Oil ministers and fossil-fuel company executives descended on Canada’s energy capital this week for the World Petroleum Congress. And even as oil prices threatened to break the $100-per-barrel mark, it was the global transition to cleaner energy that was the focus of proceedings. Here are some of the main takeaways from the event in Calgary.
Saudi Show of Strength
After missing the previous congress in Houston in 2021 as Covid scrambled countless travel plans, the Saudis were back this year, and in a big way. Energy Minister Prince Abdulaziz bin Salman was the star of the opening session on Monday. He said OPEC is targeting market stability and not higher prices, and sounded a note of caution on Chinese demand. Crude futures duly slipped back on his comments, but that only underlined the strength of Saudi influence on the oil market right now. Saudi Aramco boss Amin Nasser followed with a withering assessment of the idea of peak oil consumption.
The country’s sizable delegation was unmissable in the exhibition halls. Monday ended with a lavish roundtable dinner hosted by the Saudis and with guests including Alberta Premier Danielle Smith, investors, analysts, and officials from BP Plc and other companies.
Oil Isn’t Going Anywhere
It was hard to escape the symbolism of the congress happening at the same time as Climate Week 2,000 miles away in New York. While bankers and government officials in the Big Apple discussed measures such as curtailing lending to fossil fuel companies, and as protesters marched the streets there, back in Calgary the view on oil’s future among the 4,000-plus delegates was — not surprisingly — quite different.
Simply put, producers are planning on sticking around for a lot longer than their opponents would like. Energy executives pointed to the relentless rise in global energy demand, especially in less developed countries, and the challenges in relying entirely on renewables.
That’s not to say emissions were ignored, as much of the event was taken up with discussion of carbon capture and storage. Smith, the Alberta premier, appeared to sum up the mood. “We are transitioning away from emissions,” she said. “We are not transitioning away from oil and natural gas.”
Carbon Capture Is Happening
From Exxon Mobil Corp. and Norway’s Equinor ASA to China’s Sinopec, there was apparent unanimity in Calgary that carbon capture and storage, or CCS, is central to the industry’s future — even if the technology has had a spotty track record up till now, and plenty of questions remain over costs.
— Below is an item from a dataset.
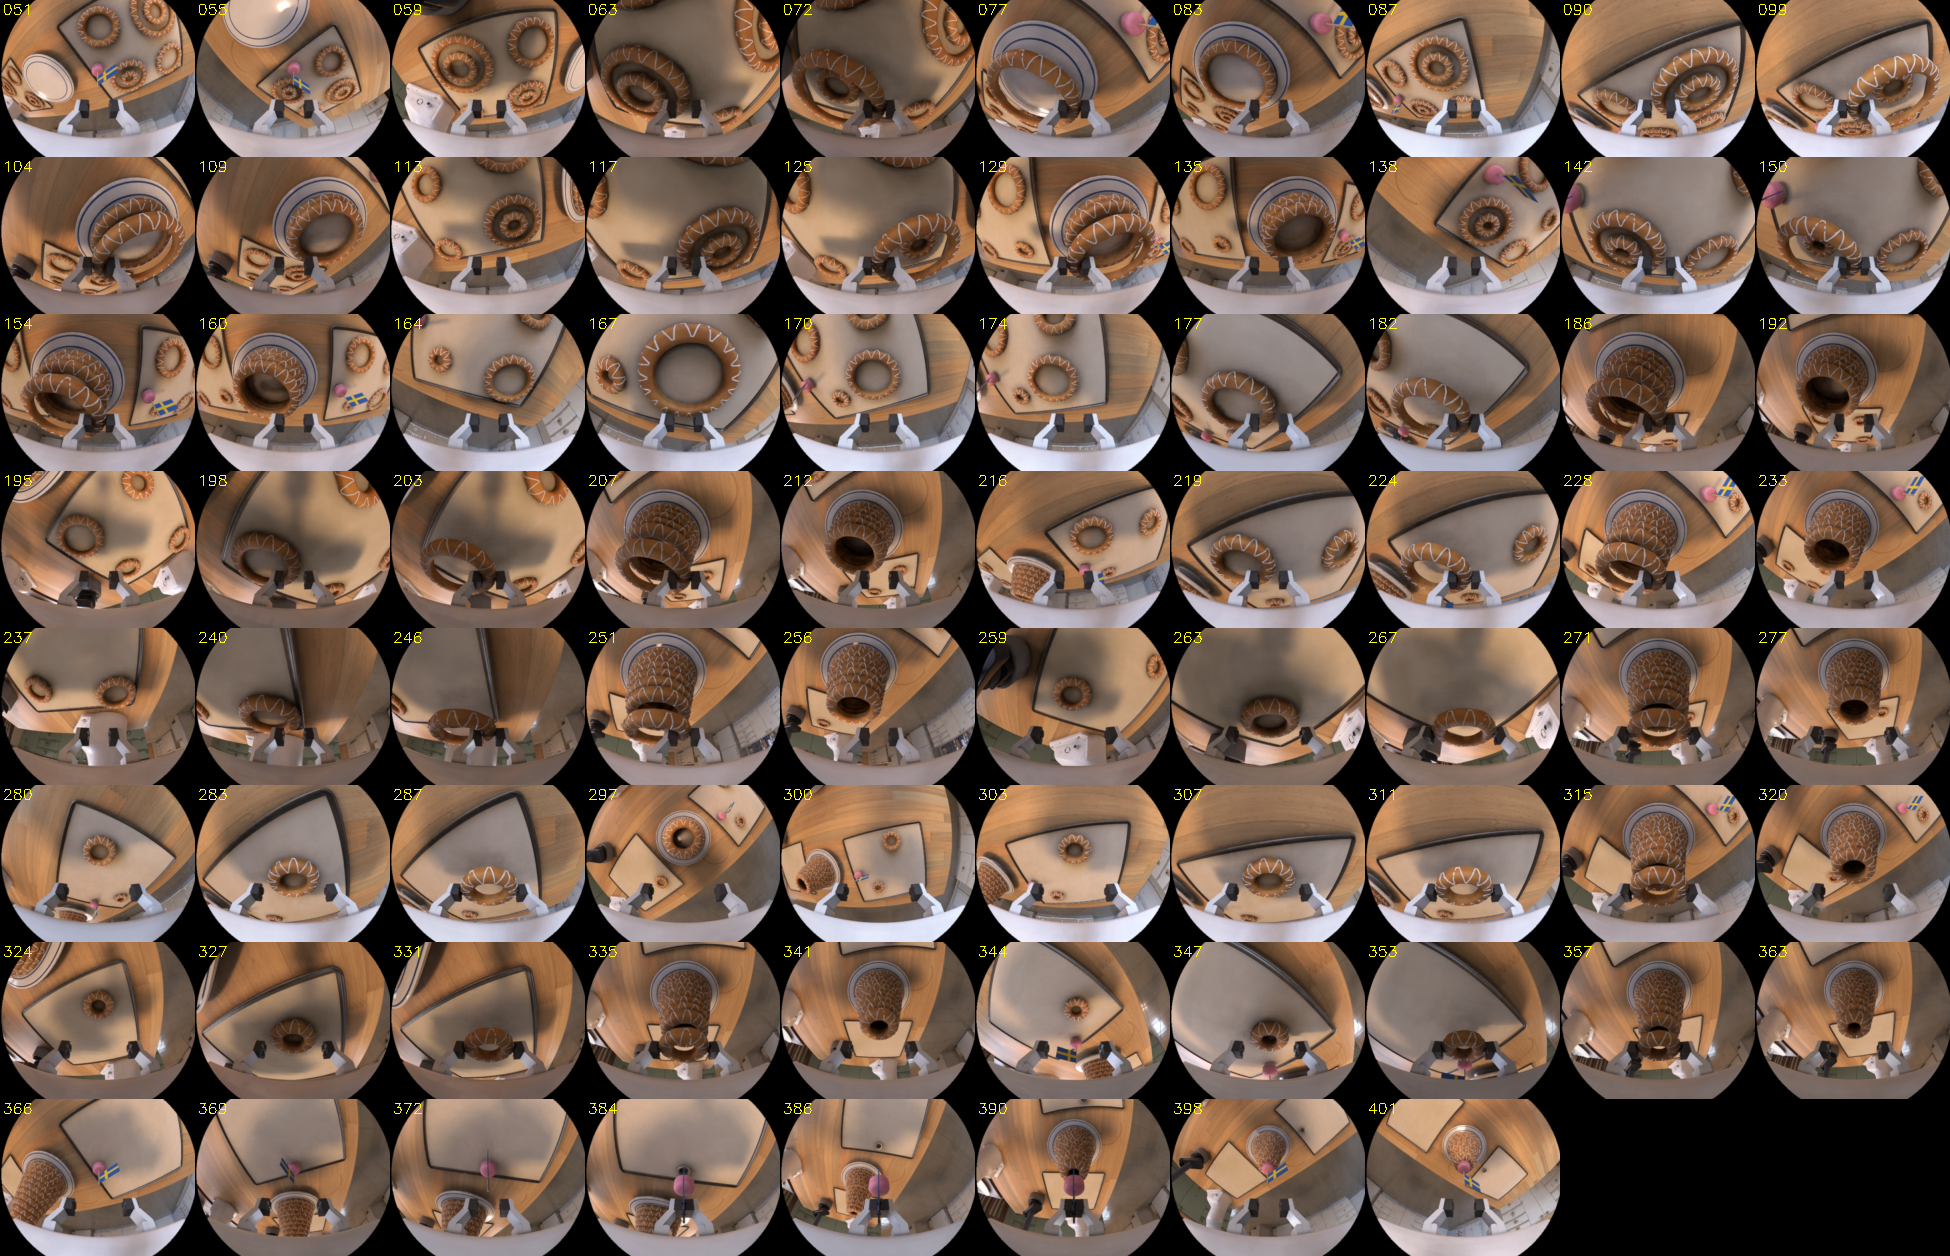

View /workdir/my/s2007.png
CCS’s elevation can be explained in large part because it promises to allow production of oil and gas at or close to current levels, along with significant cuts to carbon emissions. Then there’s the 45Q tax credit and the subsequent incentives in Inflation Reduction Act in the US. The credits “kind of pumped the tires on it, so we’ve got a lot of really good momentum now, almost to the point where we are victims of our own success,” said Corwyn Bruce, project director of Edmonton CCUS, which is working on a project for an Alberta cement factory. “There’s too much work to do.”
Transition Talk Isn’t Scary
If this week’s event was anything to go by, the oil and gas industry is more comfortable than ever with the concept of the energy transition. No doubt they’re emboldened by high energy prices over the past 18 months — as Peter Tertzakian, the chief energy economist at ARC Financial Corp., said on one conference panel, in the end energy security and affordability always trump the environment.
The comfort level is also tied to the potential of CCS, which offers the prospect of the industry being able to meet emissions targets more on its own terms. And there was a clear sense that the industry feels the dialog on the transition is no longer being dominated by its opponents. The debate is more “balanced” and “mature,” in the words of Mike Sommers, the chief executive officer of the American Petroleum Institute, which represents Big Oil in Washington’s corridors of power.
..But the Transition Will Be Chaotic
That’s not to say the transition will be linear, or without drama or setbacks. There were plenty of admissions in Calgary of the uncertainties that lie ahead.
“It’s almost impossible to predict what the future of energy will look like because it’s so heavily dictated by whether the catalyst for change is, for example, a very unstable world geopolitically,” Tertzakian said.